Prefeito esclarece sobre matéria da Flona Jamanxim

Em Nota de Esclarecimento encaminhada à nossa redação, o prefeito do Município de Novo progresso, Ubiraci Soares Silva, esclarece sobre matéria veiculada no Jornal Folha de São Paulo nesta segunda-feira, dia 12/06, onde apresenta diversas informações inverídicas. Veja a Nota de Esclarecimento na íntegra:

NOTA DE ESCLARECIMENTO:

Ubiraci Soares Silva vem a público esclarecer que a reportagem veiculada pelo jornal Folha de São Paulo, no dia 12/06/2017 apresenta diversas informações inverídicas e mais ainda, distorce situações em uma tentativa de lançar a pecha de invasores e grileiros de terras sobre a população de Novo Progresso e região, além de omitir dados fundamentais para o entendimento da matéria.

Quanto à informação de que fora flagrado um desmatamento no lote ocupado pelo senhor Ubiraci, a informação é inverídica.
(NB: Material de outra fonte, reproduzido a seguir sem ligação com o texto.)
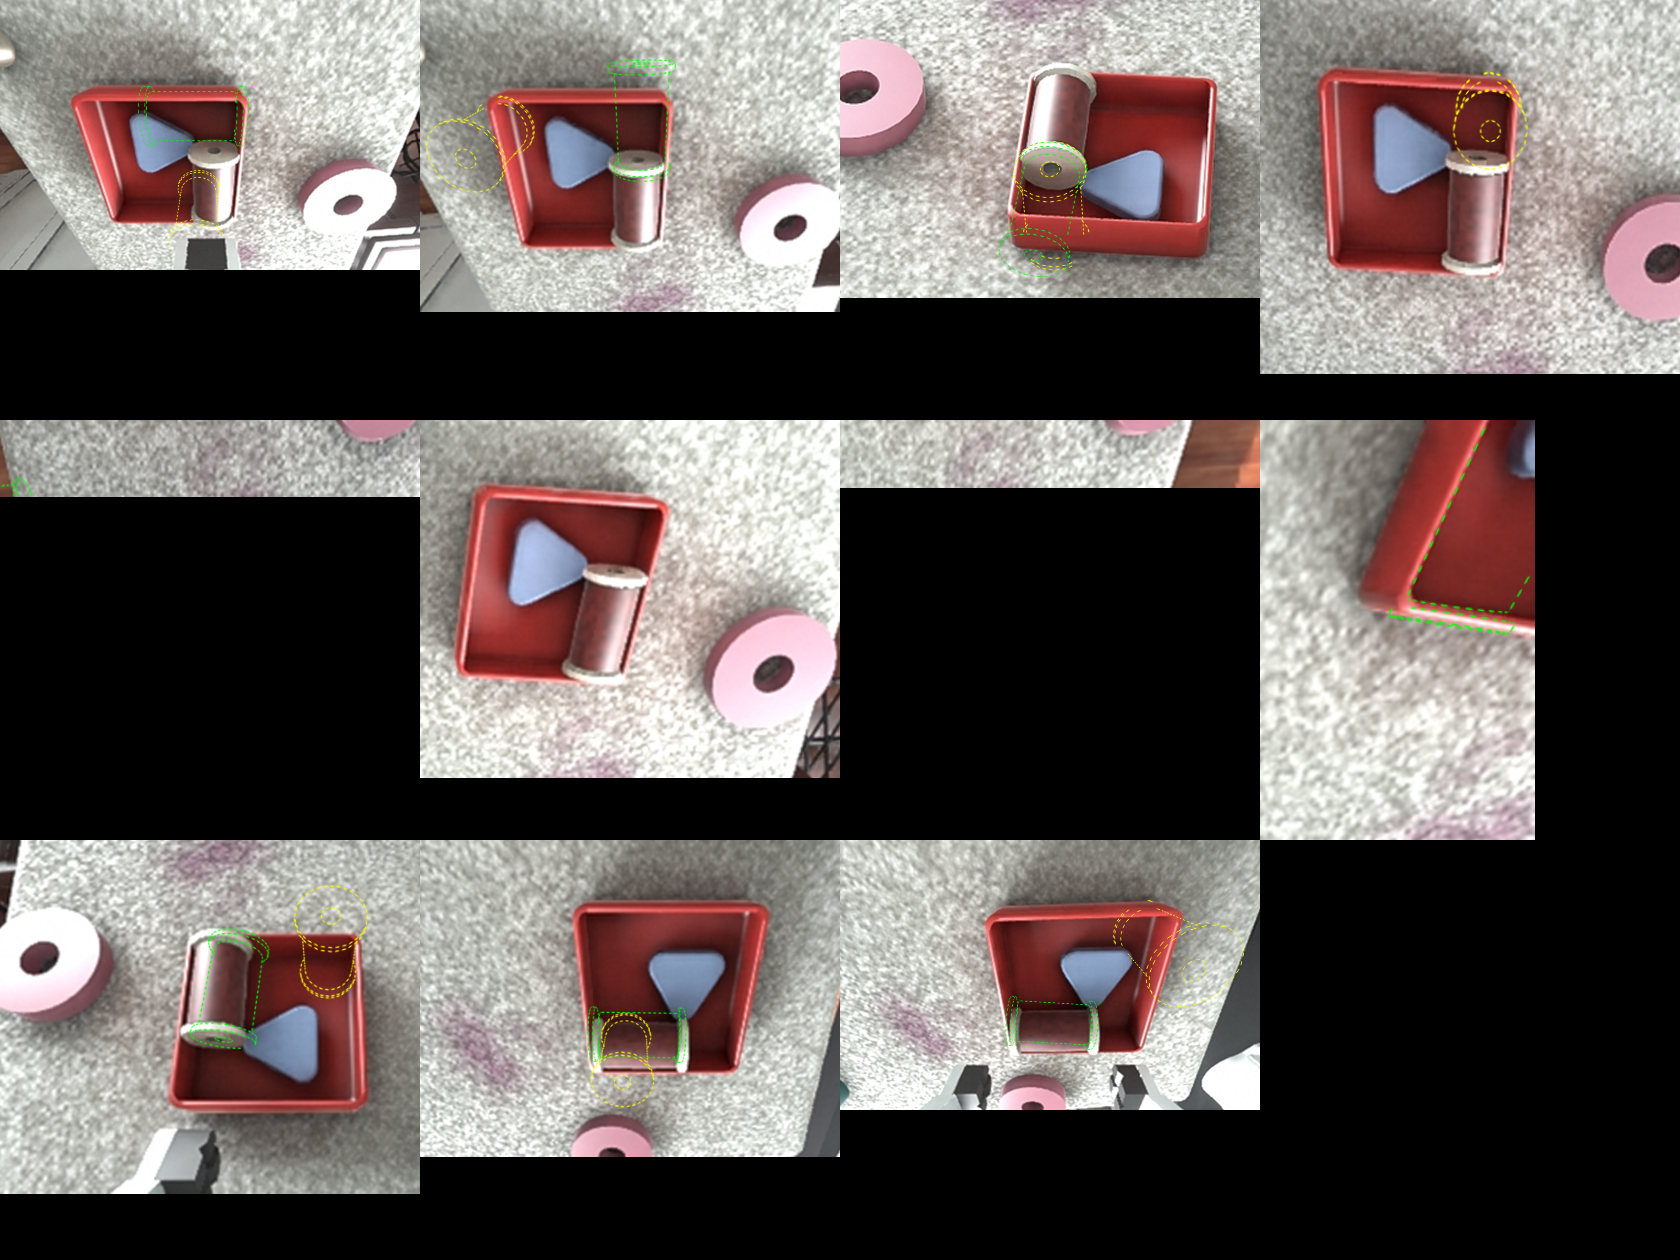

Os direitos possessórios sobre o imóvel rural a que a matéria se refere foram adquiridos há quase 15 (quinze) anos, a área já estava desmatada por ocasião da aquisição e não foi realizado qualquer desmatamento posterior a 22 de julho de 2008.

Em contato com o Ibama, também fomos informados que não há qualquer auto de infração ambiental lavrado em nosso desfavor relativo à área noticiada no artigo jornalístico veiculado.

Verificamos também outras impropriedades na matéria jornalística e, sem entrar em casuísmos, verificamos que o autor indica que algumas pessoas “invadiram” a área da Flona Jamanxim em 1998.

Já se verifica a incorreção da informação, uma vez que a Floresta Nacional do Jamanxim foi criada no ano de 2006, logo, é impossível que tivesse sido “invadida” em data anterior à própria criação.

Por outro lado, não se tratando de área de floresta nacional ou outra unidade de especial conservação, a lei estabelece as situações em que é autorizada a ocupação pacífica e regularização fundiária.

Ademais, o autor omite, por exemplo, que o município de Novo Progresso conta com aproximadamente 80% (oitenta por cento) de sua área incluída em algum tipo de unidade de especial preservação, restando apenas cerca de 20% de seu território apto a ser destinado ao uso agropecuário para produção de alimentos e abastecimento da região.

Diante de tais inconsistências e da óbvia percepção que a matéria não abrangeu todos os aspectos da complexa discussão relativa à regularização fundiária na região sudoeste do estado do Pará, em especial por ignorar as centenas de famílias em situação de agricultura familiar ou pequenos produtores rurais que serão inegavelmente beneficiados com a sanção do projeto de lei originado a partir da MP 756/2016, pois poderão buscar financiamentos para o desenvolvimento de suas atividades agropecuárias e, assim, atingirem uma vida digna, além de gerar empregos e rendas nesta época de grave crise financeira, só nos resta questionar os motivos de ser veiculada uma matéria que pecou pela parcialidade de seu autor e que demonstrou ter sido escrita por alguém que desconhece a realidade de lutas, privações e desafios enfrentados diariamente pela população da região.